En attendant, voilà plusieurs pages que je griffonne sans vous avoir dit un mot de vous, — vous les tranquilles, vous les lointains, vous les heureux, — qui ne savez pas jouir de votre bonheur. Votre lettre, cependant, mon bien cher ami, me semble un peu moins triste que la précédente ; et je vois avec grand plaisir que vous vous laissez prendre au charme de cette belle et rude nature qui vous entoure, au bercement et au bruissement de cette grande mer qui emporte si loin et si haut la pensée, et qui de nos tristesses nous laisse seulement la mélancolie. Pourvu qu’en calmant votre cœur, ce profond repos n’endorme pas trop profondément votre esprit et votre paresse ! Oserai-je, une dernière fois, vous demander de vous mettre au travail, de rapporter de là-bas quelques pages, quelques lignes qui nous rappellent le brillant écrivain d’autrefois et de naguère ?

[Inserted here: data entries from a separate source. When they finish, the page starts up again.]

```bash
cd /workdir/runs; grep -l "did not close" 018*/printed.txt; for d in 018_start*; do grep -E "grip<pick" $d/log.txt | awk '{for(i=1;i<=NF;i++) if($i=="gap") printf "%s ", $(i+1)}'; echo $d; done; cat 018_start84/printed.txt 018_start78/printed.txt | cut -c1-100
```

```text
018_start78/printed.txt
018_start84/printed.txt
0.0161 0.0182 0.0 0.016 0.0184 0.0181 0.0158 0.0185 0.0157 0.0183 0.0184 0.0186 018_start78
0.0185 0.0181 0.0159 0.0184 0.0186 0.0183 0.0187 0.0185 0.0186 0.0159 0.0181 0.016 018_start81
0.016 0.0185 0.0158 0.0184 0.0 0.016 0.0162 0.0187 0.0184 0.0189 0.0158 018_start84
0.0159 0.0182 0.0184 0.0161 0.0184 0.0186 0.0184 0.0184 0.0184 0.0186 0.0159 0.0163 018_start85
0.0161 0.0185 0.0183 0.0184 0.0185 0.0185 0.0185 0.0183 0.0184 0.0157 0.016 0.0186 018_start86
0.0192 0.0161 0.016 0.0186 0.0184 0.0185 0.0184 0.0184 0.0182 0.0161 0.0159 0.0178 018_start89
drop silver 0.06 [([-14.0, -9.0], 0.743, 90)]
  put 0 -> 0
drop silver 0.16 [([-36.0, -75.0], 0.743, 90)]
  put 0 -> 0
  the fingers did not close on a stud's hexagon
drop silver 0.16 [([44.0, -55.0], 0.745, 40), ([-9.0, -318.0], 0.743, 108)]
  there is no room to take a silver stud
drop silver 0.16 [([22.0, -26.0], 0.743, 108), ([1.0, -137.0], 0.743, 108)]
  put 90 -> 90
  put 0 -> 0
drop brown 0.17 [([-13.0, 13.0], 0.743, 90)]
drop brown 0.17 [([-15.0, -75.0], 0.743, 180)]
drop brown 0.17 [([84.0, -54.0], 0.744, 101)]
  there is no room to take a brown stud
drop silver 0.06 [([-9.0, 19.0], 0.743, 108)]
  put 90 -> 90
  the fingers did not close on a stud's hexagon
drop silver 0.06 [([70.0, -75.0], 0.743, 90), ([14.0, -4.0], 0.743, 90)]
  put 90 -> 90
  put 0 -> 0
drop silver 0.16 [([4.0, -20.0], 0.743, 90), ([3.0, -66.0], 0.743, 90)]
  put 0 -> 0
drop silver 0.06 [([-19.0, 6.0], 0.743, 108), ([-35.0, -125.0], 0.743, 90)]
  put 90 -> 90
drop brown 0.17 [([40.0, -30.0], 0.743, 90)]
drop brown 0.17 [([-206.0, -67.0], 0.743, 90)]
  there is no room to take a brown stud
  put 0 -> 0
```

... Allons, adieu, mon ami. En voilà beaucoup pour un jour. Je sens qu’à force de grincer en courant sur ces petits bouts de papier, ma plume s’alourdit et ma main se fatigue. J’ai peur que vous ne m’écriviez plus, pour vous épargner l’ennui de déchiffrer mes réponses. Pardonnez-moi cet énorme bavardage. Prenez-en seulement pour Mme Carraby le souvenir bien affectueux et respectueux que je lui adresse.

Pour vous, mon bon et cher camarade, croyez-moi toujours, pendant que petit vieux Bonhomme vit encore, votre ami bien tendrement dévoué.


Laroche-Guyon (Seine-el-Oise), 8 septembre 1899.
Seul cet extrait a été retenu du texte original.